5 Sommée de s’organiser, la pensée militaire française est supposée trouver une certaine unité en partant du principe défensif proposé à partir de 1874 par le système Séré de Rivières. Mais celui-ci est bientôt combattu par une nouvelle génération d’officiers à la fois sensibles au concept de puissance de l’amiral américain Mahan [10] et, en même temps, soucieux de dépasser les nouveaux paradigmes imposés par la technicisation croissante de la guerre d’autant que les grandes manœuvres ont fini par démontrer les faiblesses du texte de 1895 aussitôt réfuté et accusé d’être d’esprit trop napoléonien. Les turbulences politico-militaires aidant (affaires Dreyfus et Boulanger, crise des Inventaires, etc.), de jeunes officiers en viennent à refuser les principes, les règlements, les idées, les théories ou les méthodes de leurs chefs, c’est-à-dire toute cette pensée militaire confuse en plus d’être rigide qu’un officier français revenu de Mandchourie qualifie de volapuk[11]. Inspirés par les travaux d’Ardant du Picq ou de Dragomiroff, se servant de l’École de Guerre comme d’une tribune, ces « Jeunes Turcs » [12] (Louis Loyseau de Grandmaison [13], les capitaines Laure et Altmayer [14], le colonel Coste, Hyppolite Langlois mais aussi Joffre et Foch) simplifient exagérément la position de l’institution pour finir par la résumer à un principe de volonté qu’ils appellent l’offensive. Ce n’est rien de moins qu’un principe saussurien qui fait que le « point de vue crée l’objet » [15]. L’offensive n’est aucunement une doctrine en tant que telle ; elle est un dogme qui finit par s’imposer à tous, faute de proposition concurrente.

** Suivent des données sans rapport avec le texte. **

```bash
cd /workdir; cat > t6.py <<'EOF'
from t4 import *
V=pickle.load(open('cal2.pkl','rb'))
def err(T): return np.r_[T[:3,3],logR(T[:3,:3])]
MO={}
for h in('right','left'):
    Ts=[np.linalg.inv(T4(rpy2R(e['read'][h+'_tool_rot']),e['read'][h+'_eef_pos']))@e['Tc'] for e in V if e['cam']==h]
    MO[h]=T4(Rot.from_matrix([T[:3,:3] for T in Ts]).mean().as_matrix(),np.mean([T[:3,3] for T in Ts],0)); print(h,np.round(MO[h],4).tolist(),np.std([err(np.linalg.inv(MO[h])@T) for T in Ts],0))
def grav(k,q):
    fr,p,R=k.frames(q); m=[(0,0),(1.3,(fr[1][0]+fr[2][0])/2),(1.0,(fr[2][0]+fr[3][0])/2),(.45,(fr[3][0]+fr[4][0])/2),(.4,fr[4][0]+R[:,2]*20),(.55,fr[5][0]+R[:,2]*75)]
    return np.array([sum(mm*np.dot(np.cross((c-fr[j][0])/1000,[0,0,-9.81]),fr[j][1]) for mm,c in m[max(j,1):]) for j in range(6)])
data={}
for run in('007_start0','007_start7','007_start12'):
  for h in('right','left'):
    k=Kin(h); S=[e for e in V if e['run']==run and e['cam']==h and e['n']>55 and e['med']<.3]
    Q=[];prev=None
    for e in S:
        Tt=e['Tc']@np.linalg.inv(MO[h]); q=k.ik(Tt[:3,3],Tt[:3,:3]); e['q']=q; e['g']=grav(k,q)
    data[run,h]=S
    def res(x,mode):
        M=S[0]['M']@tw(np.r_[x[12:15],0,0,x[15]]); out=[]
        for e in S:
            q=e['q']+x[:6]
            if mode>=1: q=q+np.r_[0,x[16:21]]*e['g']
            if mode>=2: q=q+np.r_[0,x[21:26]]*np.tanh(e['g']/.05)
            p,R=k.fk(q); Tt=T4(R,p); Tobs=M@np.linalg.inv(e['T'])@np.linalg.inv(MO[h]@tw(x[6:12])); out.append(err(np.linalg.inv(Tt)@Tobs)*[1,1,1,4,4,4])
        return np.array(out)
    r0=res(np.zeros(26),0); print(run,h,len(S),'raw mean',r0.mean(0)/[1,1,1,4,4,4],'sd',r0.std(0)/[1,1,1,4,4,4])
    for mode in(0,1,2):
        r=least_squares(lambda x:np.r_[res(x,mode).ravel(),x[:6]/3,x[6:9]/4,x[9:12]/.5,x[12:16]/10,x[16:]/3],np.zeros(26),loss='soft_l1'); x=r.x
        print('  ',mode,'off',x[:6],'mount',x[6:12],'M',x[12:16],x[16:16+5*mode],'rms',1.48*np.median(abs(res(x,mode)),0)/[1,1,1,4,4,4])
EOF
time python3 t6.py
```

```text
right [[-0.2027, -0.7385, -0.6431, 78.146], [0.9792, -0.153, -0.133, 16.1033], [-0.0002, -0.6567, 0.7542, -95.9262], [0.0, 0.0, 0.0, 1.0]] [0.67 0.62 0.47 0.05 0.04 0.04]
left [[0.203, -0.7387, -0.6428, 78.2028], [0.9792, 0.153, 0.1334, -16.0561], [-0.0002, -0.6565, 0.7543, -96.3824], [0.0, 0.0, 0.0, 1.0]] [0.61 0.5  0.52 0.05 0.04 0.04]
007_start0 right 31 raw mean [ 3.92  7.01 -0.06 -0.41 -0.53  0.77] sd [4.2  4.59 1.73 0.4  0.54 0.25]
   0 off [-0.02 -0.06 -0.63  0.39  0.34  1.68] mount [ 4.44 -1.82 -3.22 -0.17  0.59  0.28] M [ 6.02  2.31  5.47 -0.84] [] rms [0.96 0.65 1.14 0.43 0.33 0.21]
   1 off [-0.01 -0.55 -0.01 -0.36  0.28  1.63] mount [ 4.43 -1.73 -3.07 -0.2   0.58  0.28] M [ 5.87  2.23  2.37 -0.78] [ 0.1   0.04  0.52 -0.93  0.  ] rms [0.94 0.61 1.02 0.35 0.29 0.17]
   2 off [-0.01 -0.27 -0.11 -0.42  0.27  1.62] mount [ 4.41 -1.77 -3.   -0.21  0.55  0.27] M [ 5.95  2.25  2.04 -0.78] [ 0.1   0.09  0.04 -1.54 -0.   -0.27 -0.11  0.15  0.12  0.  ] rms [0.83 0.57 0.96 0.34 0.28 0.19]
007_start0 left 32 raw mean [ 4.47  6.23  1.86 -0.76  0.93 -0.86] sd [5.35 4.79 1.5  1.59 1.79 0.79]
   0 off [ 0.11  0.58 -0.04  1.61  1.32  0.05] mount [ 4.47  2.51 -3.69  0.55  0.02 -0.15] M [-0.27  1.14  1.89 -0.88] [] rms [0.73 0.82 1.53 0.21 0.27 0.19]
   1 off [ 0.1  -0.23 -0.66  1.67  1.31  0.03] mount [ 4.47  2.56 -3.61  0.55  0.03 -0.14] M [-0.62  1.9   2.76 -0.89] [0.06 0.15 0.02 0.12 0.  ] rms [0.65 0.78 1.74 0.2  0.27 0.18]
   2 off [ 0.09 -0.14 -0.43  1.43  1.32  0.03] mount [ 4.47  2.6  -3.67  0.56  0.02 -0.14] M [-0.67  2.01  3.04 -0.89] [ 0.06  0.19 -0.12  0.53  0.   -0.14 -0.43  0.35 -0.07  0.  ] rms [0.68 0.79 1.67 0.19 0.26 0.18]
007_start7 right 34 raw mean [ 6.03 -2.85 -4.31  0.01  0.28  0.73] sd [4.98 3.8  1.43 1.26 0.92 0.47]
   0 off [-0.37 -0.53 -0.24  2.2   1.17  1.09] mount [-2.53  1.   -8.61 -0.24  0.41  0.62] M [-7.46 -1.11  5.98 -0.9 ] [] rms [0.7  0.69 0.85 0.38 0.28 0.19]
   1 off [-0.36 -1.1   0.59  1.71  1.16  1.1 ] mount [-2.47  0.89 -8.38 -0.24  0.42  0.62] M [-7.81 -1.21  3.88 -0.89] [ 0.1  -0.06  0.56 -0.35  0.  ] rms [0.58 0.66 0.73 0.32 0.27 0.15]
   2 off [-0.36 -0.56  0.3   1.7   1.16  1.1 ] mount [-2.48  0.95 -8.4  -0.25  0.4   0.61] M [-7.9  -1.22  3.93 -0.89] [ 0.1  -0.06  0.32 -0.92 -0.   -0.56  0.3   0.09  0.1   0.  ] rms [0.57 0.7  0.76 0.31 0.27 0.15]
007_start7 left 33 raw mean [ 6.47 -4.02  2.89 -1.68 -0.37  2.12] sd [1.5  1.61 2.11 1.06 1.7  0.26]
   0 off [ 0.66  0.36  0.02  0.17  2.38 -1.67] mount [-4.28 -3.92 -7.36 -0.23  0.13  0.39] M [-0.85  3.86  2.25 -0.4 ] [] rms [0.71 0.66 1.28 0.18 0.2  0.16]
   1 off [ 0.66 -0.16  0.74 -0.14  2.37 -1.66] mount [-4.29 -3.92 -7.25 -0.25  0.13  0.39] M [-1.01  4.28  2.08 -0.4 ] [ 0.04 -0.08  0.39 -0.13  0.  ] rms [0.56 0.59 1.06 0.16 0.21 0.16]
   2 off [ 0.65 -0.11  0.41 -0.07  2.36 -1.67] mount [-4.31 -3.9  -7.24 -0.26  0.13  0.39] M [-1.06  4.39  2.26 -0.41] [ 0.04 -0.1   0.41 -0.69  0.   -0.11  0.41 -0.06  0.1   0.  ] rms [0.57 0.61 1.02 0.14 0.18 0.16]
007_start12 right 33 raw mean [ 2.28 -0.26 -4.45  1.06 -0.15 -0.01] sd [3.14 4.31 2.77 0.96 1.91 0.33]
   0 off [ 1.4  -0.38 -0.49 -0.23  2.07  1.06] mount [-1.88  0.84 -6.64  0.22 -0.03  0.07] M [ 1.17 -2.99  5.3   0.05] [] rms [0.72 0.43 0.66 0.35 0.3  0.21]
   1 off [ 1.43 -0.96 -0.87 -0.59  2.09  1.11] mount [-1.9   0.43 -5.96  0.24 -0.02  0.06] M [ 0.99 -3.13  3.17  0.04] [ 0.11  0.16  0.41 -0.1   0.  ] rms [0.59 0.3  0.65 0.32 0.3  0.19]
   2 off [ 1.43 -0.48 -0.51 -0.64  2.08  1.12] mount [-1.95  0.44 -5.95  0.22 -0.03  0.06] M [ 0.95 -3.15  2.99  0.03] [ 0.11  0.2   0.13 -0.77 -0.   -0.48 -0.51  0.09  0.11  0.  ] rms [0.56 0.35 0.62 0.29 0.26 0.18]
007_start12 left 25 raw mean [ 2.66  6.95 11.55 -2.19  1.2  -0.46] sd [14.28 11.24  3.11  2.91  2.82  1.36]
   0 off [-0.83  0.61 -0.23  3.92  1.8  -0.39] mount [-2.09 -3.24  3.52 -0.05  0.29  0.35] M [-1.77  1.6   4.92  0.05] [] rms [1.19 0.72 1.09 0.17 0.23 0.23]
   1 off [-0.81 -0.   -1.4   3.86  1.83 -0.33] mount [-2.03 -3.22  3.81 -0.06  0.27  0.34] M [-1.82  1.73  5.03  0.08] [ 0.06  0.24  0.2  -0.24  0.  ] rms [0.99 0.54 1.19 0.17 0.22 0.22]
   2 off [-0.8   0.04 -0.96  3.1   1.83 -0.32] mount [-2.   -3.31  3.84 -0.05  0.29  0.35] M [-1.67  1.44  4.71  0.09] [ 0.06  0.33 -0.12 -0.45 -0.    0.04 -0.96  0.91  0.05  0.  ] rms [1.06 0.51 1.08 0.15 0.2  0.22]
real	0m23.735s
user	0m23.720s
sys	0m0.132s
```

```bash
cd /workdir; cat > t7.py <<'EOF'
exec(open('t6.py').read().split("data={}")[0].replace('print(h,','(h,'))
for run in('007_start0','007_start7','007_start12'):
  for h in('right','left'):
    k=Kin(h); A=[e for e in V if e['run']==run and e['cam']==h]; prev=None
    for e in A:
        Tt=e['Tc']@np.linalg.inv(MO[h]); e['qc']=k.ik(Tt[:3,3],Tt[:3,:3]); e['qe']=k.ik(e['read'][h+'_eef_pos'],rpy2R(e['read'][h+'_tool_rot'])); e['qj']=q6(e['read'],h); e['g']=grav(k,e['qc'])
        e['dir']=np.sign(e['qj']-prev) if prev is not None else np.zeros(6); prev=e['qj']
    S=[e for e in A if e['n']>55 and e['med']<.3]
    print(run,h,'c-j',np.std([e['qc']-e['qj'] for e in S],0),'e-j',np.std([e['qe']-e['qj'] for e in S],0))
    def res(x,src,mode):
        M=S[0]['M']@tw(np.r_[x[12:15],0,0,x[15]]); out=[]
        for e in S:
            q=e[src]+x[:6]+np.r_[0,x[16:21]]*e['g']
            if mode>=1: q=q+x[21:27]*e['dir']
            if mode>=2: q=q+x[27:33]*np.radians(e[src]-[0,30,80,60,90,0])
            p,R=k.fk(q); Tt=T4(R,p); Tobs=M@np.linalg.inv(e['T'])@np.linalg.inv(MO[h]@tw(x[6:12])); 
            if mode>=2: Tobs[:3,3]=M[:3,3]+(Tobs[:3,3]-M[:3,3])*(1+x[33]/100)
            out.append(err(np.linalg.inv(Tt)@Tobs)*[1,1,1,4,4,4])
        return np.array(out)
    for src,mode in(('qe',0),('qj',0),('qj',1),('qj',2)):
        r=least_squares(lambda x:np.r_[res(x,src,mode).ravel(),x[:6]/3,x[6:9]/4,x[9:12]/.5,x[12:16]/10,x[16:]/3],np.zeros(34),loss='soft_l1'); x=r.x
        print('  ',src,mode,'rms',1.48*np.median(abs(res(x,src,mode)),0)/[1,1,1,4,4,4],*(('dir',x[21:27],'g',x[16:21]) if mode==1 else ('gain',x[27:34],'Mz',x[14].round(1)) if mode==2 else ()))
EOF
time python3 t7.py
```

Elle se concrétise dans les règlements de 1913 et 1914, dans des textes privilégiant l’attaque de vive force [16]. Pour le reste, l’Armée et la Marine étant en désaccord, l’élaboration d’une « doctrine de défense nationale » pourtant réclamée reste un vœu pieux [17], victime des « querelles de boutons ».

Concurrence des hommes ou des doctrines ?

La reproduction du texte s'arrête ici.